Артем знал – почему. Наверное, и в самом деле смешно видеть, как на его физиономии – физиономии человека, которому после суточного дежурства придется не домой возвращаться, а на вторые сутки заступать, – расплывается радостная и даже, можно сказать, счастливая улыбка.
– Не радуйся так сильно, трудоголик ты наш, – сказал ехидный Иван Иваныч. – В ночь тебя Шестакова сменит, так что только до вечера ты будешь блаженствовать на вызовах.
Квартиру Мокрушин снял за какие-то пятнадцать минут. Увидел объявление на столбе: «Квартира – часы, дни, недели» – и позвонил по указанному телефону. Очень вежливый мужской голос поинтересовался, командированный он или местный житель (Мокрушин назвался, конечно, командированным, потому что местным жителем не был всяко), нужна ли квартира для проживания или развлечений (для проживания, правдиво ответил Мокрушин, потому что сейчас ему было совершенно не до развлечений), гарантирует ли он чистоту и порядок (а кто сказал бы «нет»?), потом сообщил размер оплаты за неделю, обговорил сумму залогового взноса (на случай какой-нибудь бытовой аварии) и дал адрес. Объяснил, как добраться. Оказалось, что в данный момент Мокрушин стоит практически в двух кварталах от дома, где находилась эта квартира.
Это была замшелая «хрущоба», во дворах, неподалеку от улицы Ванеева.
Встретил его хлипкий молодой человек с невыразительной физиономией. Трудно было понять, поверил ли он тому, что Мокрушин рассказал о себе, или нет: все свои догадки хозяин держал при себе, глаза его оставались вежливыми и равнодушными. Квартира оказалась совершенно безликой: разномастная мебель – такое ощущение, что она была куплена по случаю, расставленная абы как, простенький ремонт… Все-таки была большая разница с той квартирой, которую снял «от хозяев» Жданков, – там хоть живым чем-то пахло. Мокрушину там нравилось – именно из-за этого ощущения живой жизни, нравились вещи, забытые хозяевами в укромных уголках, завалившиеся за диван, за шкаф, как, например, те пресловутые алые трусики, которые так шарахнули Жданкова… А эта квартира почему-то напомнила ему временную камеру пересылки, ну, правда, чистую, обставленную по-людски, но – такую же времянку.

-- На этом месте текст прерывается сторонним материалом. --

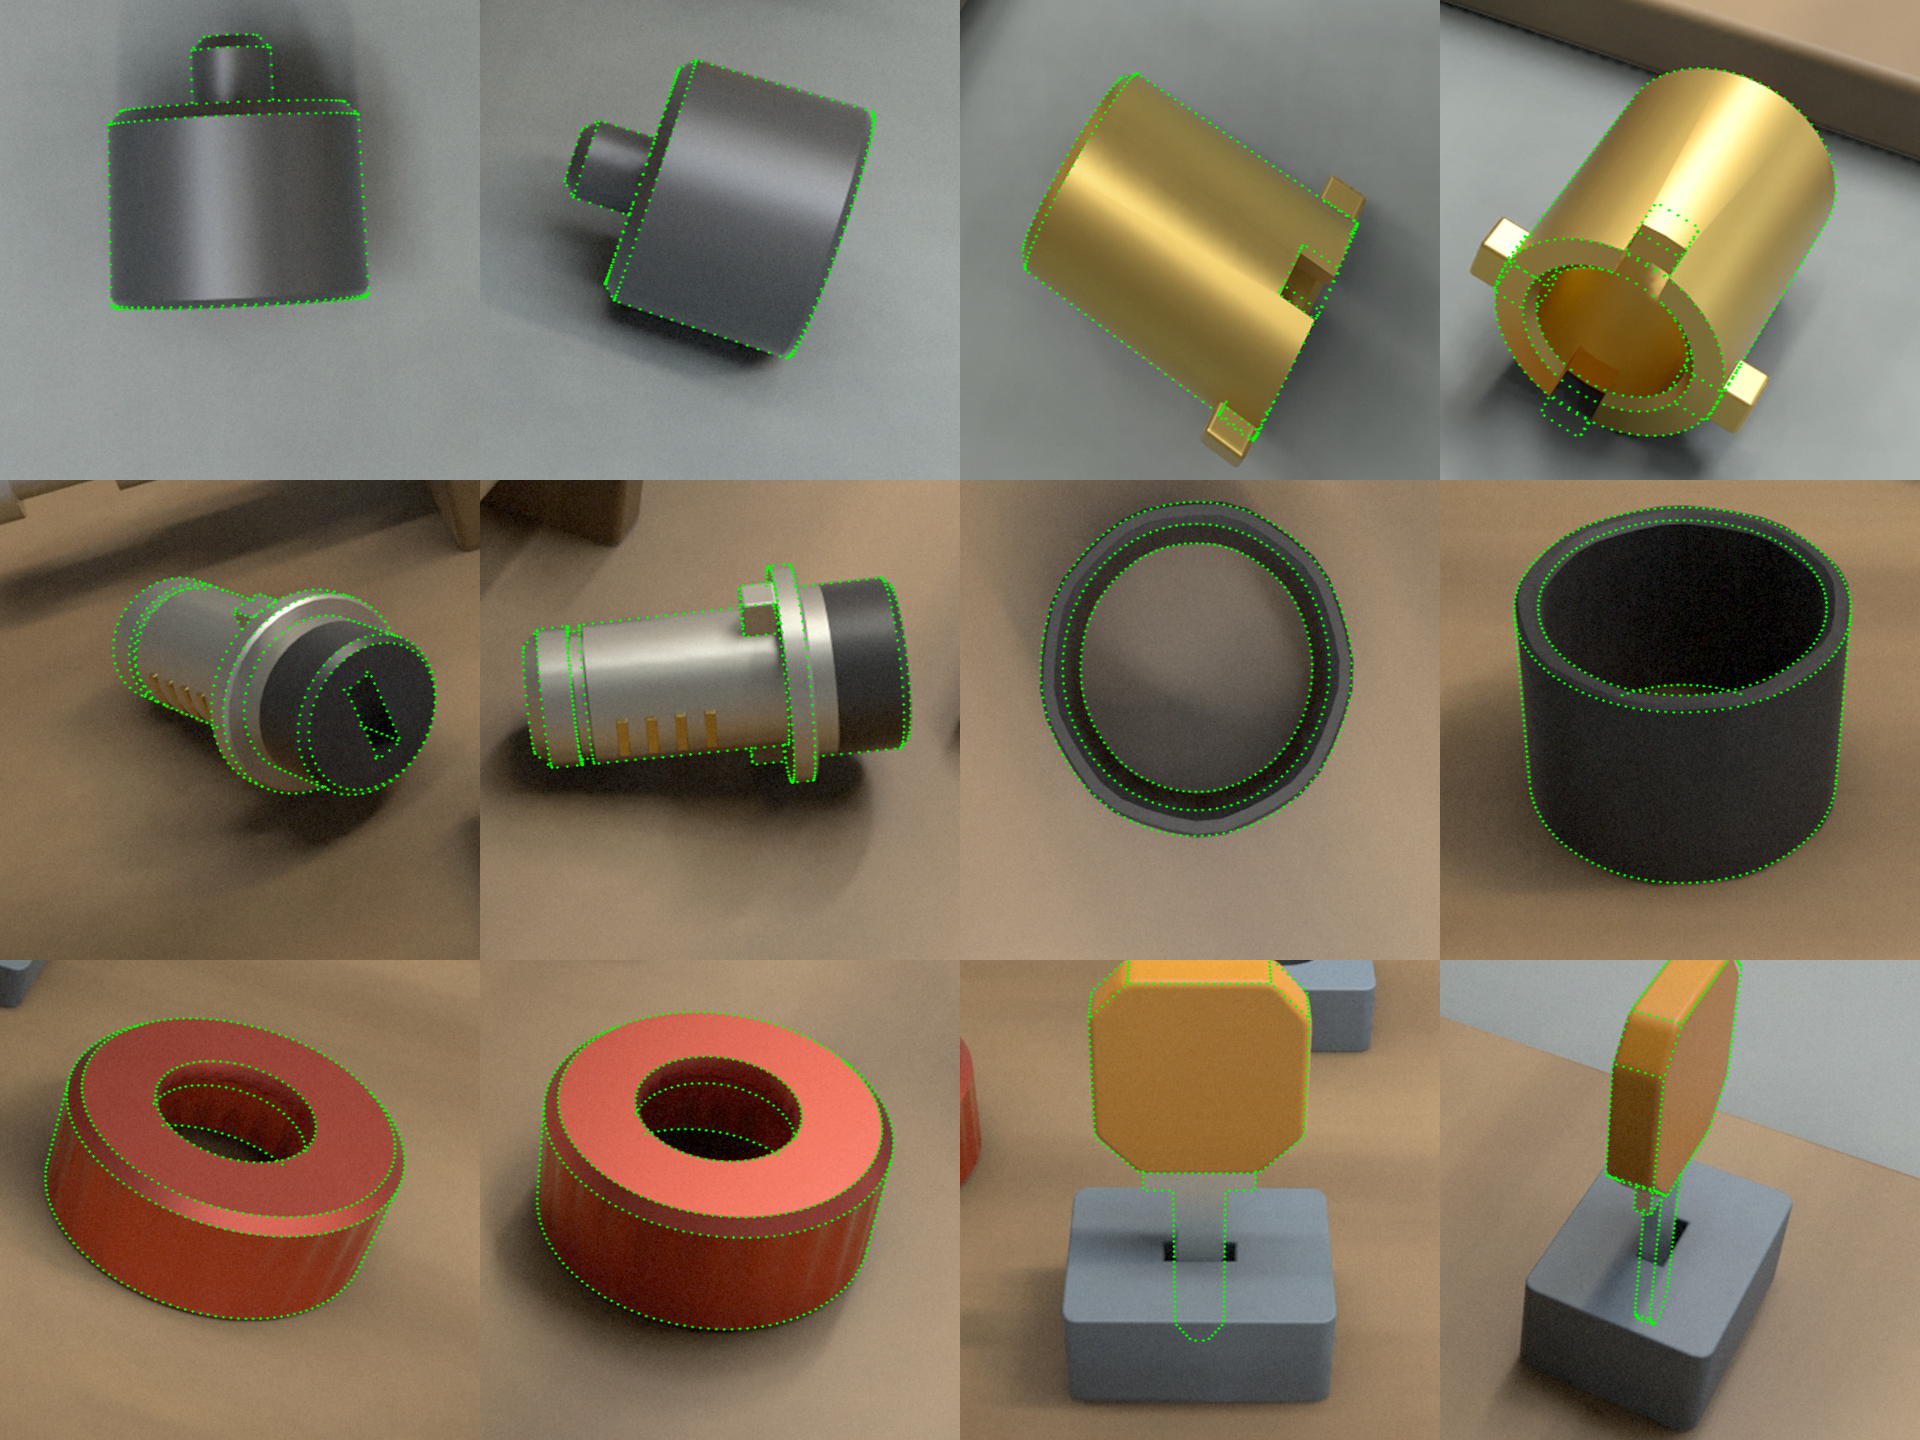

Да ладно, какая разница! Главное – есть где перебыть, переждать, затаившись, и подумать, как жить дальше, после того как Жданков подложил ему такую грандиозную свинью, сковырнувшись с балкона. От мысли, что он сам невольно Жданкова на этот шаг толкнул, Мокрушин старательно отмахивался. Кто, ну кто мог предположить, что он таким идиотом окажется?! Мало того, что с катушек съехал, так еще и выкинулся с балкона!
А ведь Мокрушин был в Жданкове уверен, как в самом себе! Вот, думал, зря не верят в благодарность людскую, в верность… Полгода тому назад он спас Жданкова на зоне – и получил в свое распоряжение настоящего пса, верного и преданного. Когда Мокрушин отогнал от него двух насильников, пожелавших сначала сделать Жданкова «Машкой», а потом убить, тот на коленях перед ним ползал, руки целовал и клялся, что теперь все, все для него сделает, жизнь положит, чтобы добром Мокрушину отплатить, и все такое. Дураку было невдомек, что «насильники» были куплены самим Мокрушиным, потому что ему до зарезу был нужен человек, который станет его псом и бессловесным рабом. Причем человек из тех, кто скоро выйдет на свободу. Жданков подходил по всем статьям – Мокрушин к нему давно присматривался.
Жданков освободился на три месяца раньше, и Мокрушин послал его в Нижний – наводить мосты. Жданков и не подумал ослушаться, осесть в родной Самаре – побыл в семье месяц-другой и покорно отправился в Нижний Новгород, помогать своему спасителю в его поисках.